Teachers, she said, are no exception. "Teachers aren't comfortable with it. These aren't the areas most of them were trained in."

An assistant principal for curriculum instruction at Laguna Beach High School, Brislen is developing a package for the museum called "Communication in the Arts" with the help of Jim Barber, who holds a master's degree in communication with an emphasis in art.

"I have a feel for what works in the classroom," Brislen said. "It has to be palatable, especially when the content is outside most teachers' experience." The most important question, she said, is, "How do I make this easy to use?"

What Brislen and Barber came up with in "Communication" is a package divided into six sections: a videotape of the work of Newport Beach artist Jerry Wayne and five filmstrips (accompanied by audio cassettes) that feature famous artworks and address such topics as frustration, inspiration, imagination, abstraction and visions of the future. Each lesson comes with a teacher's guide that outlines participatory exercises to follow the half-hour lessons. Brislen said the guides are designed to be appealing and easy to use and to allow teachers some leeway in adapting the exercises to their own teaching style.

And since few secondary schools have courses in art history or cultural appreciation, Brislen designed the lessons to fit into English and social studies curricula. To take an art history approach would be to condemn the packages to a lonely death on school shelves, Brislen said.

Brislen started as an English teacher 11 years ago at Laguna Beach High School before becoming a counselor and then moving to her current administrative position. She is two courses away from receiving her doctorate in education from USC.

"As a teacher, I'm very covetous of my time in the classroom," Brislen explained. An English teacher, for example, would be very reluctant to use class time for an art exercise unless it could be related to English. In Brislen's lessons, some exercises use artworks as writing prompts.

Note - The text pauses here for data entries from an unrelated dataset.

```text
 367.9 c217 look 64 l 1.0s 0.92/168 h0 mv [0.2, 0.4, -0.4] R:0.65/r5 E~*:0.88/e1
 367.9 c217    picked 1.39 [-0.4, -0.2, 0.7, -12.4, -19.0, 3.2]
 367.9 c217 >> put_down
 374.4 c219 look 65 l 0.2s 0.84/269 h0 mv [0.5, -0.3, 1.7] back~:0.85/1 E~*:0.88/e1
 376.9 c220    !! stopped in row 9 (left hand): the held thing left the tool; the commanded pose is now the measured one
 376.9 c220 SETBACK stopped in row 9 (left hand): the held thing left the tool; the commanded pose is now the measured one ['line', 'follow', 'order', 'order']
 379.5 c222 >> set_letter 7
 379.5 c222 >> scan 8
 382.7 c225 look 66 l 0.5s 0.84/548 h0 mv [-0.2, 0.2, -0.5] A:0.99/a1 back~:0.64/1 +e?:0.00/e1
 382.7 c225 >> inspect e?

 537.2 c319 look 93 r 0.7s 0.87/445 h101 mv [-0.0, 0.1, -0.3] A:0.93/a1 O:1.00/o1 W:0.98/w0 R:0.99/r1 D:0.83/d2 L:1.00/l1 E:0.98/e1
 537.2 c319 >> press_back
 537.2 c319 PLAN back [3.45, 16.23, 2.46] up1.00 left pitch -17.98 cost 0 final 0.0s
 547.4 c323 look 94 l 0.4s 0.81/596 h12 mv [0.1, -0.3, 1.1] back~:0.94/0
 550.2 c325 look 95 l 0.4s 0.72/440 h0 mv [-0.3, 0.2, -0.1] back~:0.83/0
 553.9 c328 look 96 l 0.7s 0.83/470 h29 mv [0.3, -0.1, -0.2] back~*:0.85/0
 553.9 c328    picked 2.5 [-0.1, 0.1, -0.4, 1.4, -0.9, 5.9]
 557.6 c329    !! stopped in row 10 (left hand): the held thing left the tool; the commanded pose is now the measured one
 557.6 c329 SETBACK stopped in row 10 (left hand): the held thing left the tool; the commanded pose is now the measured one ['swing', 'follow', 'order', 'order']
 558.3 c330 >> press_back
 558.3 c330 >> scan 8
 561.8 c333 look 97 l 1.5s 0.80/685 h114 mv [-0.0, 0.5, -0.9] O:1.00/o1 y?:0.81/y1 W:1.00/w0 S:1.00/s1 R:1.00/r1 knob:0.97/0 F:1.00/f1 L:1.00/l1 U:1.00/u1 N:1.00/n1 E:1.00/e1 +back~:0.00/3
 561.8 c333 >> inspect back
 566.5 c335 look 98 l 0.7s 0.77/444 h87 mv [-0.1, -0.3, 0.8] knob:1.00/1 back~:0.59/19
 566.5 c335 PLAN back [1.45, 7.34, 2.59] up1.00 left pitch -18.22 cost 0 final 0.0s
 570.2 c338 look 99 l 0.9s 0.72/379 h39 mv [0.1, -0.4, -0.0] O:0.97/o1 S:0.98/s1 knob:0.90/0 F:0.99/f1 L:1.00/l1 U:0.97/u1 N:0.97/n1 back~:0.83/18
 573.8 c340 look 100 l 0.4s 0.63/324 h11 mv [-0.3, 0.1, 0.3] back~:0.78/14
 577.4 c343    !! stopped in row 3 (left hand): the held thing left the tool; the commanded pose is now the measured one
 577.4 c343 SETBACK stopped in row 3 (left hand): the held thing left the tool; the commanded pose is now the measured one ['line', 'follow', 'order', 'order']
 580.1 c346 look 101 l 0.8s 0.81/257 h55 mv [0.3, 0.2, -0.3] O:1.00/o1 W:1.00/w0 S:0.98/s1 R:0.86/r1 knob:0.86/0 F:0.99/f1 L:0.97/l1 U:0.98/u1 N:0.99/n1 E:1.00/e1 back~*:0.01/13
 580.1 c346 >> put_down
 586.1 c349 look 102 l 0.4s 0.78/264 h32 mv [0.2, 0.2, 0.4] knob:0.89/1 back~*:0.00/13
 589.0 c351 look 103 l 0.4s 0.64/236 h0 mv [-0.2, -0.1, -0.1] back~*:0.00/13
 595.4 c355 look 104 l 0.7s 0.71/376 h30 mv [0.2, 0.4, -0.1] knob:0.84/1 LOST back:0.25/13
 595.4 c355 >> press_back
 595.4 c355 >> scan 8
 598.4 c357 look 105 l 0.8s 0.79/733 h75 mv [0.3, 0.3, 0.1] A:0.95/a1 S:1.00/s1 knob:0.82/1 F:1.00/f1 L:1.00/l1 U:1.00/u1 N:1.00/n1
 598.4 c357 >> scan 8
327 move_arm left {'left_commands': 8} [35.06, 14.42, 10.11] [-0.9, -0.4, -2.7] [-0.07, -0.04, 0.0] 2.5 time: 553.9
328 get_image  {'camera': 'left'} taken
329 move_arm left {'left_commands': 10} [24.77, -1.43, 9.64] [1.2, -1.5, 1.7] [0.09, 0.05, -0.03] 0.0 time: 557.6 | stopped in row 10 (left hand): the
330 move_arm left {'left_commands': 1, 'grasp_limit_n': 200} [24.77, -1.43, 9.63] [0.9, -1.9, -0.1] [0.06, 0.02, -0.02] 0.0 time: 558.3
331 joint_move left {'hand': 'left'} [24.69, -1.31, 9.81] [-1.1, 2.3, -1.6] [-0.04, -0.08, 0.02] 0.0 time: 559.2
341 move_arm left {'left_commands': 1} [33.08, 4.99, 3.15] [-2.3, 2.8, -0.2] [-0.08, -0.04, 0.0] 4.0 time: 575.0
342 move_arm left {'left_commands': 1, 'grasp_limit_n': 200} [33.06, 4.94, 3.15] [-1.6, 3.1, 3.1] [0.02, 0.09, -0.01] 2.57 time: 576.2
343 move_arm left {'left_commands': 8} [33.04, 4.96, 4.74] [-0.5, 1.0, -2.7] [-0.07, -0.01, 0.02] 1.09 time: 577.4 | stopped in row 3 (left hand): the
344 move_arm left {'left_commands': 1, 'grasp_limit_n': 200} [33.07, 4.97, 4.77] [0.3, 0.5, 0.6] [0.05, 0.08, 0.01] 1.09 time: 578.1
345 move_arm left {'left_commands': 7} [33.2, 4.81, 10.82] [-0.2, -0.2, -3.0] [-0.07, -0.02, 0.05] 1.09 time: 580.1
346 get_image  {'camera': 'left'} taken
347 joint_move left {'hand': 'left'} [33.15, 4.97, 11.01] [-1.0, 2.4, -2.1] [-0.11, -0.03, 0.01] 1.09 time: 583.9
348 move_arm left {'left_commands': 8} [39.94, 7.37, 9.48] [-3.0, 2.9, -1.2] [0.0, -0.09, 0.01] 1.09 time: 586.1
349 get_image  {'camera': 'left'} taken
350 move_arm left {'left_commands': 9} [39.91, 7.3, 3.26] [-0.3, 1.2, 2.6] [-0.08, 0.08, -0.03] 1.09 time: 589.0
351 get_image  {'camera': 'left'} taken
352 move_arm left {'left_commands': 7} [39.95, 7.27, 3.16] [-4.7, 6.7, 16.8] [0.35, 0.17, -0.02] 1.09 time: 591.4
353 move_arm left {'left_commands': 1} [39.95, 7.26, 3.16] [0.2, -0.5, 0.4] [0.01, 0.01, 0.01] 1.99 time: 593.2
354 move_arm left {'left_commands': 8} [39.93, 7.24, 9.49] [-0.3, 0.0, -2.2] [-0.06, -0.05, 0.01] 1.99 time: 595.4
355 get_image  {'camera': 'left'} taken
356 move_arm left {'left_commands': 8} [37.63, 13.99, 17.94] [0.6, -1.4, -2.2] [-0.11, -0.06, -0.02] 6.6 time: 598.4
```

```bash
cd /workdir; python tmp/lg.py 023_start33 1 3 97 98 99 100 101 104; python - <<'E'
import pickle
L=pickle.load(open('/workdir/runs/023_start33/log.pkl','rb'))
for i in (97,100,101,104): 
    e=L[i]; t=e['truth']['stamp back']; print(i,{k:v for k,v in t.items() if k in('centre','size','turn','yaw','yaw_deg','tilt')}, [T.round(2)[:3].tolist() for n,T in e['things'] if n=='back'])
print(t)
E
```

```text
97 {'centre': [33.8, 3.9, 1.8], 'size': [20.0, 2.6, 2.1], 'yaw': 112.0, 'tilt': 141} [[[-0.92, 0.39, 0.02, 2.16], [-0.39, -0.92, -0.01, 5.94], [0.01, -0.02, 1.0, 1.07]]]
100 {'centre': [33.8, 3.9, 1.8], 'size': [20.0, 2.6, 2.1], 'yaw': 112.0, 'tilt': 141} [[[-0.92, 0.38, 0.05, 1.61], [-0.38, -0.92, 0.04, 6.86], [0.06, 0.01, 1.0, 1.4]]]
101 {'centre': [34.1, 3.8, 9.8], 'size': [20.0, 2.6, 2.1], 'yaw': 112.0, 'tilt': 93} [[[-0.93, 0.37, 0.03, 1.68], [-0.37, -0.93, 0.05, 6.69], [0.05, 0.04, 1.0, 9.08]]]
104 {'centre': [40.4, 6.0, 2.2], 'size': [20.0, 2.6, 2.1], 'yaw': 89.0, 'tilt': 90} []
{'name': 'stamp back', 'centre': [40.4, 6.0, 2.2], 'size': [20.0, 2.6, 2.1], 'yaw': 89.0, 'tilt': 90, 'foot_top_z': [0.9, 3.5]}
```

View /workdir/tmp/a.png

The Brislen-Barber package is being designed to meet California's model curriculum standards in a number of areas, including English and language arts, visual and performing arts, cultural heritage, developing sensibilities and expressing creativity.

Brislen believes the important aspect of the museum program lies in giving students a "frame of reference" in appreciating visual arts, at a time when the subject has been largely abandoned in public schools. Although Laguna Beach High School is known for its studio art program, Brislen said, "we don't even teach art history, and at a school called the Artists."